Monday, July 21, 2014

Monday Morning Links

Miscellaneous material for your Monday reading.

- Paul Krugman calls out the U.S.' deficit scolds for continuing to invent a crisis to distract from the real problems with middling growth and high unemployment. And Bruce Johnstone singles out a few of the Cons' talking points which have somehow become conventional wisdom without having an iota of truth to them. But in case there was any doubt why the Cons aren't being exposed to their own patent wrongness, William Watson's (hardly people-friendly) column explains why - as Jack Mintz manages to qualify as the least corporate-biased member of a hand-picked budget advisory group.

- David Cay Johnston discusses how California is thoroughly disproving the claim that high-end tax increases have any negative impact on growth, as the state is actually thriving after passing significant tax increases through a referendum. And David Climenhaga points to the astroturf groups lobbying for increased exploitation of temporary foreign workers as a prime example of how zombie lies are kept undead:
(I)t cannot be mere coincidence that in almost every case the main groups calling for more TFWs turn out to have a long history of anti-union advocacy. In some cases, before the TFW issue came along, their sole purpose was attacking the right of working people to bargain collectively.

This web of anti-union advocacy groups includes the Canadian Taxpayers Federation, the Canadian Federation of Independent Business, Restaurants Canada, the Workplace Democracy Institute of Canada, the Merit Contractors Association, “Working Canadians,” and the Canadian Labour Watch Association.

Even the mysterious National Citizens Coalition, the granddaddy of all Canadian far-right AstroTurf groups, once headed by Prime Minister Stephen Harper, puts in a cameo appearance in this convoluted tale!

Each of these groups is not forthcoming about its finances and, it is reasonable to conclude given their purported mandates to represent to represent a different segment of the Canadian economy from “taxpayers,” to restaurant owners, to ordinary working stiffs who just want a little “freedom” in their workplace, is deceptive about its true objectives.
...
The links among this well-established network of anti-union agitators have been obvious for many years.

That the same players who hold the most virulently anti-union views and the most offensive opinions about the supposed shortcomings of Canadian workers should turn out to be the loudest advocates, and in some places the only advocates, for the TFW Program suggests the true agenda behind the vociferous TFW lobby.

It is quite apparent the goals of the Canadian Taxpayers Association, the Canadian Federation of Independent Businesses, and the various trade associations involved are to weaken the bargaining power of Canadian families (including many of their own naïve members), keep wages low, keep all workers vulnerable and re-elect the Harper Government.
- Meanwhile, Bill Tieleman discusses how the B.C. Liberals are using their latest deliberately-provoked confrontation with teachers to try to push a for-profit education model.

- Abrahm Lustgarten reports that after being told that there are no risks whatsoever to fracking, U.S. residents are learning otherwise the hard way:
Over the past several decades, U.S. industries have injected more than 30 trillion gallons of toxic liquid deep into the earth, using broad expanses of the nation's geology as an invisible dumping ground.

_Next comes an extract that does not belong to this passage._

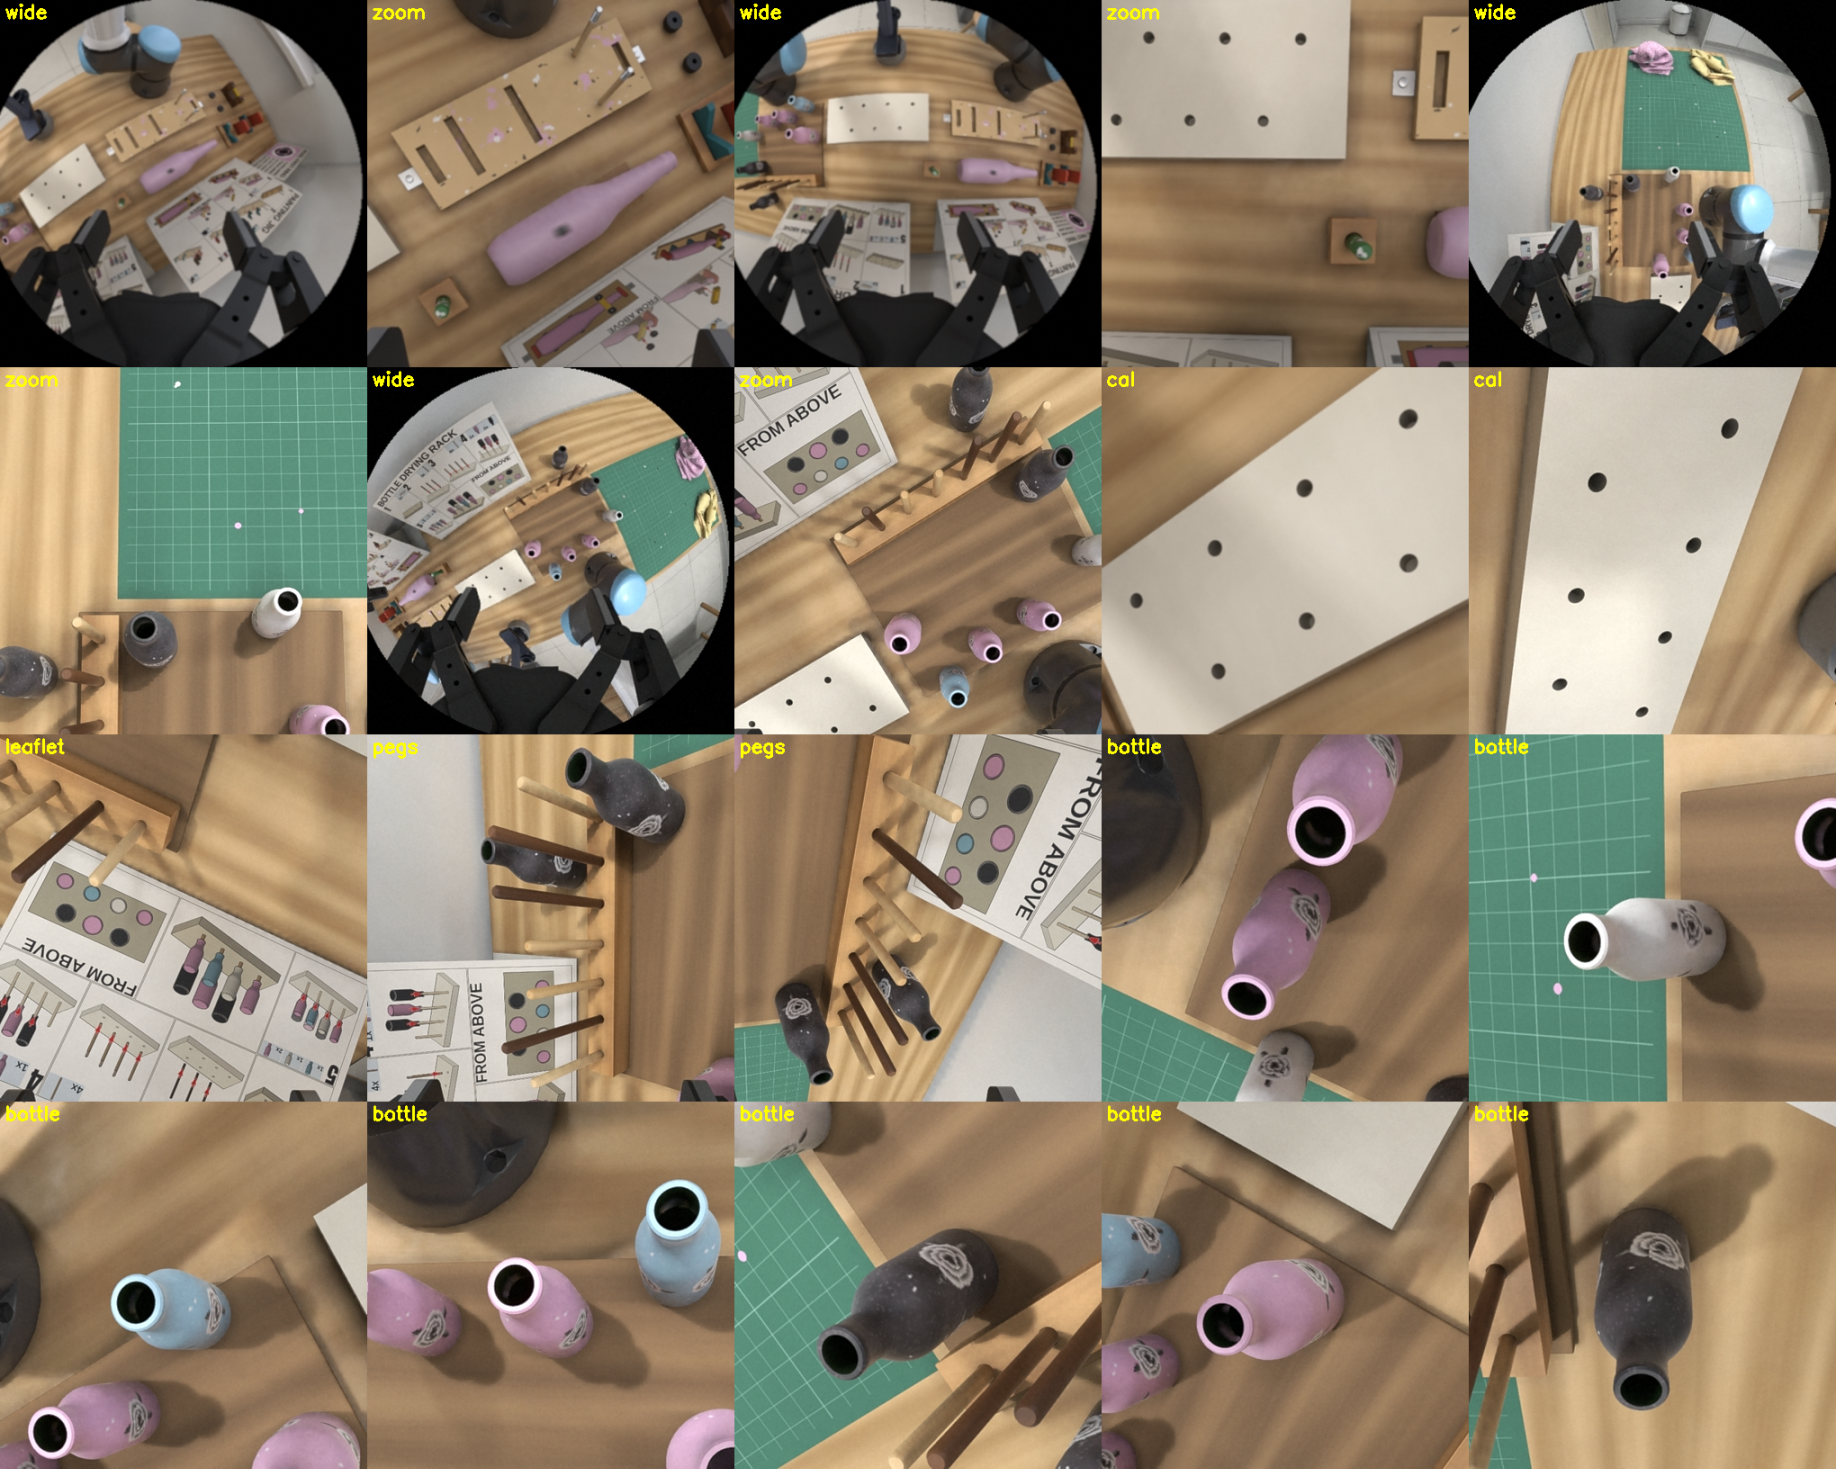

No company would be allowed to pour such dangerous chemicals into the rivers or onto the soil. But until recently, scientists and environmental officials have assumed that deep layers of rock beneath the earth would safely entomb the waste for millennia.

There are growing signs they were mistaken.
....
The boom in oil and natural gas drilling is deepening the uncertainties, geologists acknowledge. Drilling produces copious amounts of waste, burdening regulators and demanding hundreds of additional disposal wells. Those wells — more holes punched in the ground — are changing the earth's geology, adding man-made fractures that allow water and waste to flow more freely.
...
A ProPublica review of well records, case histories and government summaries of more than 220,000 well inspections found that structural failures inside injection wells are routine. From late 2007 to late 2010, one well integrity violation was issued for every six deep injection wells examined — more than 17,000 violations nationally. More than 7,000 wells showed signs that their walls were leaking. Records also show wells are frequently operated in violation of safety regulations and under conditions that greatly increase the risk of fluid leakage and the threat of water contamination.

Structurally, a disposal well is the same as an oil or gas well. Tubes of concrete and steel extend anywhere from a few hundred feet to two miles into the earth. At the bottom, the well opens into a natural rock formation. There is no container. Waste simply seeps out, filling tiny spaces left between the grains in the rock like the gaps between stacked marbles.
- Finally, USA Today rightly questions why we allow big pharma to name its price for needed medications (even as we set up byzantine legal structures to protect the resulting profits).